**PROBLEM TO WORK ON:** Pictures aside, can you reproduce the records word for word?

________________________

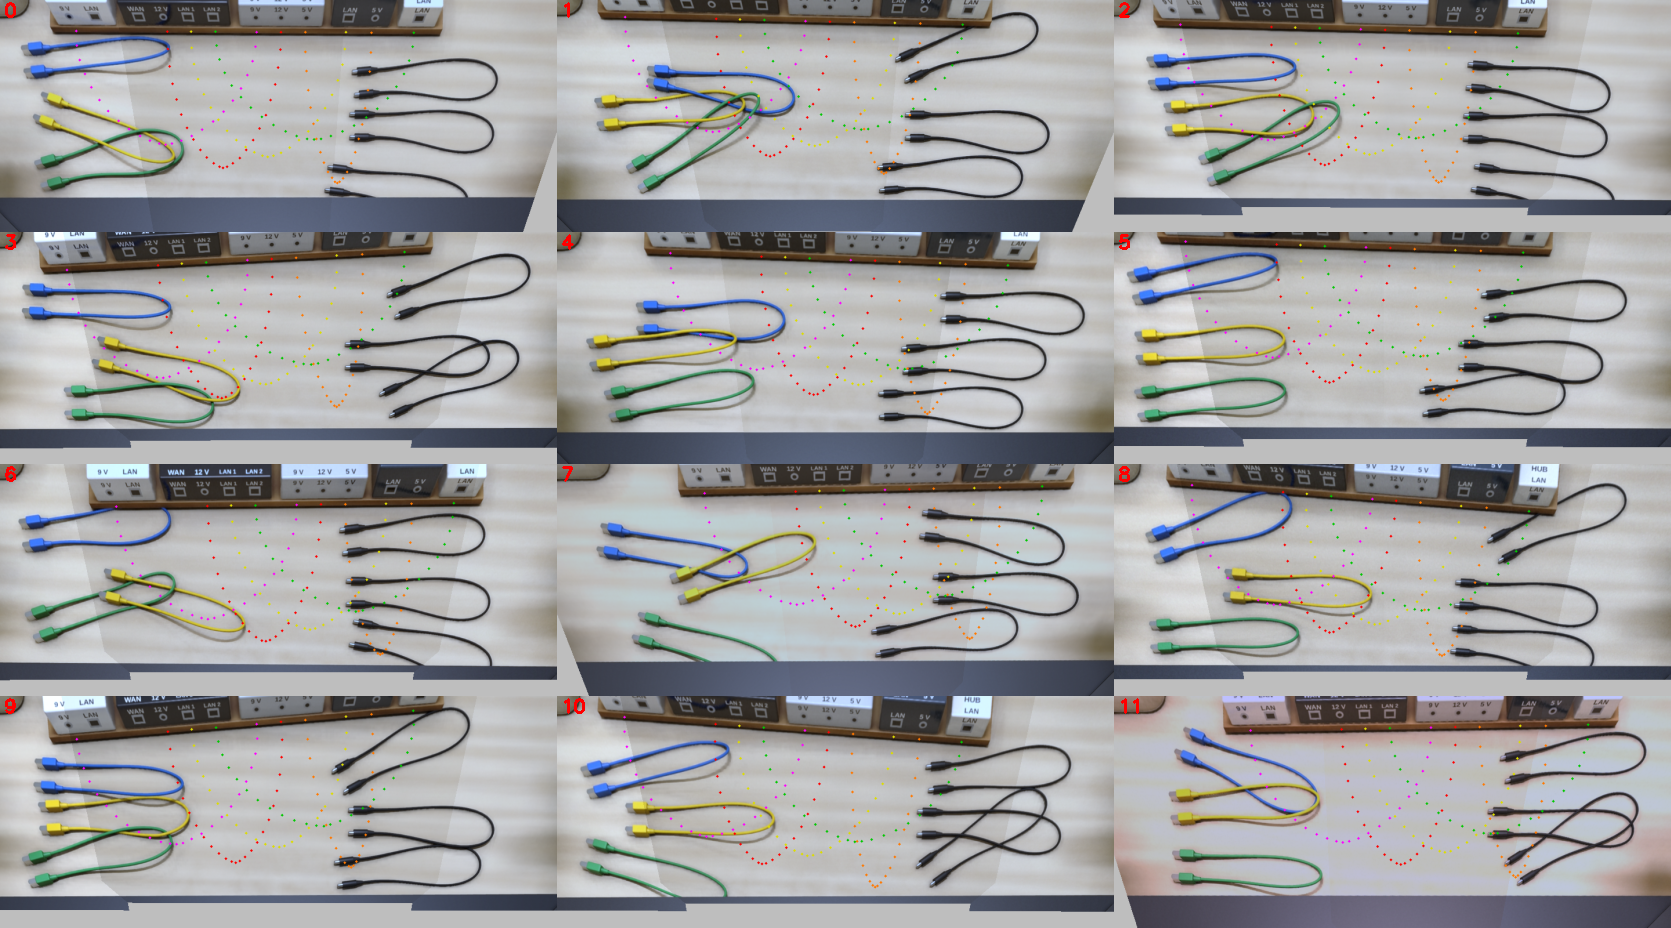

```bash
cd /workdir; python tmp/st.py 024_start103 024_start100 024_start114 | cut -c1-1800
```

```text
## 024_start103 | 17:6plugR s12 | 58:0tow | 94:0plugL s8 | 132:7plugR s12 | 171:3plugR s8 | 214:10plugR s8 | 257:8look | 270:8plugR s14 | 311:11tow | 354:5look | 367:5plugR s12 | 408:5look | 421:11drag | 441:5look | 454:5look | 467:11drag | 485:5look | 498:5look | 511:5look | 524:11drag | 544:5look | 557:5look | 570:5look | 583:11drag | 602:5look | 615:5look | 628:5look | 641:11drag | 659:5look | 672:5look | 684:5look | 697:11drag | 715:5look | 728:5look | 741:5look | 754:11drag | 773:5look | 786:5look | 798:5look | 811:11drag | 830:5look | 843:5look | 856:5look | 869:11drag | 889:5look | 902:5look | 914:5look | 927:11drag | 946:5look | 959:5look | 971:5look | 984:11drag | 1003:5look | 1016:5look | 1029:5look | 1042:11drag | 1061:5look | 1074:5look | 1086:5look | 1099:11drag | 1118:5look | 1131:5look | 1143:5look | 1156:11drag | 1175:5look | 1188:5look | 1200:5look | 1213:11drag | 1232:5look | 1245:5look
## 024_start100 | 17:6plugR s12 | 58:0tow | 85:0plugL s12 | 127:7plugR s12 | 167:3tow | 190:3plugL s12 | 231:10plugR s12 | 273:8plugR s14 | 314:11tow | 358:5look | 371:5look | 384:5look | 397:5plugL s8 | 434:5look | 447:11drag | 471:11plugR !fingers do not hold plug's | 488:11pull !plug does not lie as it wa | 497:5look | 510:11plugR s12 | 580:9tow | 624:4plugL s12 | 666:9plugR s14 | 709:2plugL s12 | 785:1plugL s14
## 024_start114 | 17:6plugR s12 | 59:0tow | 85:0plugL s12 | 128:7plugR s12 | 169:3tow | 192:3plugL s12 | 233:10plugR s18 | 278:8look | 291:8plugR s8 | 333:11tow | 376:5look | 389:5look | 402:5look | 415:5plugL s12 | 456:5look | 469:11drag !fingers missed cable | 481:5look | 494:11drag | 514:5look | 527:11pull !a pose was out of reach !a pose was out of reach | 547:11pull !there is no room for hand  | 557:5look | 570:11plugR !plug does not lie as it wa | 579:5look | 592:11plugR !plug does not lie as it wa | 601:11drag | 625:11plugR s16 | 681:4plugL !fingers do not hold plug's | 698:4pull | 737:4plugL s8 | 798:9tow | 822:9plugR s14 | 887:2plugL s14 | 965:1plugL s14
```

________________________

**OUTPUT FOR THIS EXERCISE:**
```bash
cd /workdir; python tmp/st.py 024_start103 024_start100 024_start114 | cut -c1-1800
```

```text
## 024_start103 | 17:6plugR s12 | 58:0tow | 94:0plugL s8 | 132:7plugR s12 | 171:3plugR s8 | 214:10plugR s8 | 257:8look | 270:8plugR s14 | 311:11tow | 354:5look | 367:5plugR s12 | 408:5look | 421:11drag | 441:5look | 454:5look | 467:11drag | 485:5look | 498:5look | 511:5look | 524:11drag | 544:5look | 557:5look | 570:5look | 583:11drag | 602:5look | 615:5look | 628:5look | 641:11drag | 659:5look | 672:5look | 684:5look | 697:11drag | 715:5look | 728:5look | 741:5look | 754:11drag | 773:5look | 786:5look | 798:5look | 811:11drag | 830:5look | 843:5look | 856:5look | 869:11drag | 889:5look | 902:5look | 914:5look | 927:11drag | 946:5look | 959:5look | 971:5look | 984:11drag | 1003:5look | 1016:5look | 1029:5look | 1042:11drag | 1061:5look | 1074:5look | 1086:5look | 1099:11drag | 1118:5look | 1131:5look | 1143:5look | 1156:11drag | 1175:5look | 1188:5look | 1200:5look | 1213:11drag | 1232:5look | 1245:5look
## 024_start100 | 17:6plugR s12 | 58:0tow | 85:0plugL s12 | 127:7plugR s12 | 167:3tow | 190:3plugL s12 | 231:10plugR s12 | 273:8plugR s14 | 314:11tow | 358:5look | 371:5look | 384:5look | 397:5plugL s8 | 434:5look | 447:11drag | 471:11plugR !fingers do not hold plug's | 488:11pull !plug does not lie as it wa | 497:5look | 510:11plugR s12 | 580:9tow | 624:4plugL s12 | 666:9plugR s14 | 709:2plugL s12 | 785:1plugL s14
## 024_start114 | 17:6plugR s12 | 59:0tow | 85:0plugL s12 | 128:7plugR s12 | 169:3tow | 192:3plugL s12 | 233:10plugR s18 | 278:8look | 291:8plugR s8 | 333:11tow | 376:5look | 389:5look | 402:5look | 415:5plugL s12 | 456:5look | 469:11drag !fingers missed cable | 481:5look | 494:11drag | 514:5look | 527:11pull !a pose was out of reach !a pose was out of reach | 547:11pull !there is no room for hand  | 557:5look | 570:11plugR !plug does not lie as it wa | 579:5look | 592:11plugR !plug does not lie as it wa | 601:11drag | 625:11plugR s16 | 681:4plugL !fingers do not hold plug's | 698:4pull | 737:4plugL s8 | 798:9tow | 822:9plugR s14 | 887:2plugL s14 | 965:1plugL s14
```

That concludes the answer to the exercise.